Gentamicin can cause nephrotoxicity and ototoxicity (cochlear and vestibular). The risk of gentamicin toxicity increases with increasing duration of therapy.

Nephrotoxicity

• Monitor creatinine daily. Seek advice from pharmacy if renal function is unstable (e.g. a change in creatinine of >15-20%).
• Be alert for and react to any signs of renal toxicity e.g. increasing creatinine, decreased urine output/oliguria.
• Discuss the ongoing need for gentamicin with microbiology/ID if the patient has signs of worsening renal function.

Ototoxicity

• Gentamicin-induced ototoxicity occurs independently of drug concentration.
• Toxicity is usually associated with prolonged gentamicin use (usually >7 days, however it may occur sooner) and is secondary to accumulation of drug within the inner ear.
• Ototoxicity is suggested by any of the following: new tinnitus, dizziness, poor balance, hearing loss, oscillating vision.
• Patients prescribed gentamicin should be advised to report signs of ototoxicity (see below regarding the Patient Information Leaflet which should be issued to the patient). Patients should be asked regularly about any signs and symptoms of ototoxicity and this should be documented in the case notes.
• If gentamicin continues for >7 days the patient should be referred to audiology for ongoing audiometry testing and the case re-discussed with microbiology or ID. Contact the local audiology department directly to confirm their referral method/requirements.
• If ototoxicity is suspected STOP gentamicin treatment and refer to microbiology/ID for advice on ongoing therapy.
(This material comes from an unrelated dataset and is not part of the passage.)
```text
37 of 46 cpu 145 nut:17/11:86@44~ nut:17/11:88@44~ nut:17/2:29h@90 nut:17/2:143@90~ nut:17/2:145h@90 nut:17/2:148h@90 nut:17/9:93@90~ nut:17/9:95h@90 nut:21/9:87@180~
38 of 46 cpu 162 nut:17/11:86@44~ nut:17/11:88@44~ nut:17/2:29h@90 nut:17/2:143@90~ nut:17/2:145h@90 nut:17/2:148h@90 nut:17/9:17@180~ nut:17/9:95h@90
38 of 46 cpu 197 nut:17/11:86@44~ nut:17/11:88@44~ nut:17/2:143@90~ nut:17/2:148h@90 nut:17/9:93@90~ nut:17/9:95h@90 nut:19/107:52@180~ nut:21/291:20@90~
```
All patients prescribed synergistic gentamicin should be given a copy of the NHSB Gentamicin Patient Information Leaflet ‘Information for adult patients about intravenous gentamicin’ at the earliest opportunity. This should be documented in the relevant section of the Synergistic Gentamicin Administration and Monitoring Chart. If this is not possible the reasons for non-issue of the leaflet should be recorded on the chart.